The local population, headed by a new popularly chosen municipal president Alberto Lopez Ortega, rejects an outsider’s appointment. Lopez Ortega demands the government respect the decision of the great majority of the population, who met in non-party assembly to choose a council and president.
An indigenous primary school teacher, Lopez Ortega a was quoted in Noticias on September 13, 2009 stating that the ouster of the PRI town council “permitted a return to peace and tranquility in the town.” However, the municipal palace remains under the guard of state police. That causes some problems, since the building houses offices of the council itself, the cattle-breeders local group, and the telephone-telegraph service.

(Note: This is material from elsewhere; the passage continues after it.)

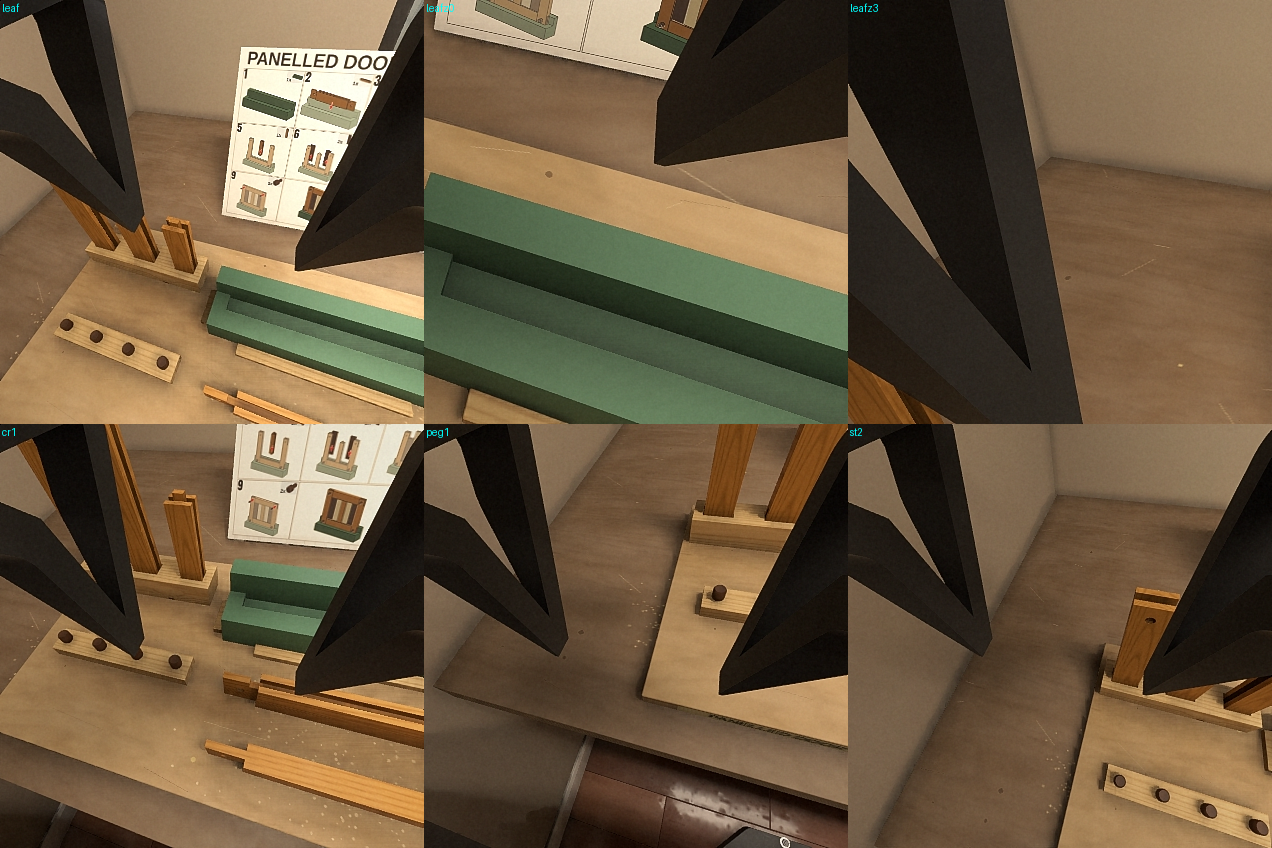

The PRD legislator Wilfredo Fidel Vasquez Lopez reminded the legislature that “disappearance of powers” had first been solicited after the assassination of Beatriz Lopez Leyva, who was shot in her home on April 6 in this same community. As a PRD activist, she supported Andres Manuel Lopez Obrador. No charges resulted from that murder. Huge banners went up in the zócalo of Oaxaca city with pictures of Lopez Leyva’s bloody corpse on the floor. Next to it was displayed a well-known government election message declaring that the PRI fulfills its promises. Alongside this banner, Section 22 called for social justice.
On April 16, following the shooting of Beatriz Lopez Leyva, the PRD asked the state congress to declare ungovernability in San Pedro Jicayan, “since in that moment we believed that the constitutional guarantees of citizens living in that jurisdiction had been lost, and we were right. We foresaw that some ill-fated event would happen there if we did not take the necessary measures…”
And sure enough, it did.
Seeking recognition of ungovernability, the Permanent Commission of Government declared that evidence exists regarding a clear confrontation between neighbors and the members of town council of San Pedro Jicayán, presided over by the PRI member Leonardo Silva Palacios. According to Tomas Basaldú Gutierrez, director of the Democratic Campesino Union, Silva Palacios never represented the population of Jicayán because he was appointed from the city of Pinotepa Nacional. Historically, he never participated in the ongoing community activities. Basaldú requests that the government investigate what became of resources assigned to the municipality during Silva Palacios’ control, suggesting that misuse of funds lies behind the violence which has plagued Jicayán. In addition to the murders, a thousand copies of Noticias were burned, and two spokespersons of the press were jailed.
In what appears to be a victory for Section 22, a notice paid by the PRI was published in Noticias on September 12. In it the State Institute for Public Education (IEEPO in its Spanish initials) declares it will regularize the schools and cancel school modules staffed by Section 59. It won’t tolerate self-located and self-appointed teachers or external persons hired by municipal authorities and “padres de familia,” the PRI parent group. In a few self-congratulatory phrases, IEEPO director Abel Trejo Gonzalez states that a mere 100 schools still remain embattled, compared to the 2,321 in conflict in 2006. Seventy-six schools have been recuperated and 61 modules have been canceled. After this week, he states, paychecks will not be sent to modules not recognized by the IEEPO (see note). Trejo Gonzalez called on both teachers and parents to act responsibly.
It remains to be seen how the governor will act, and whether the people of San Pedro Jicayán will themselves act on their decision to revert to traditional usos y costumbres and dismiss political parties.
Note: the photo of a school module in a trashed bus should not be regarded as a condemnation of Section 59, but of the government. Education monies for infrastructure are alleged to be siphoned off for political campaigns.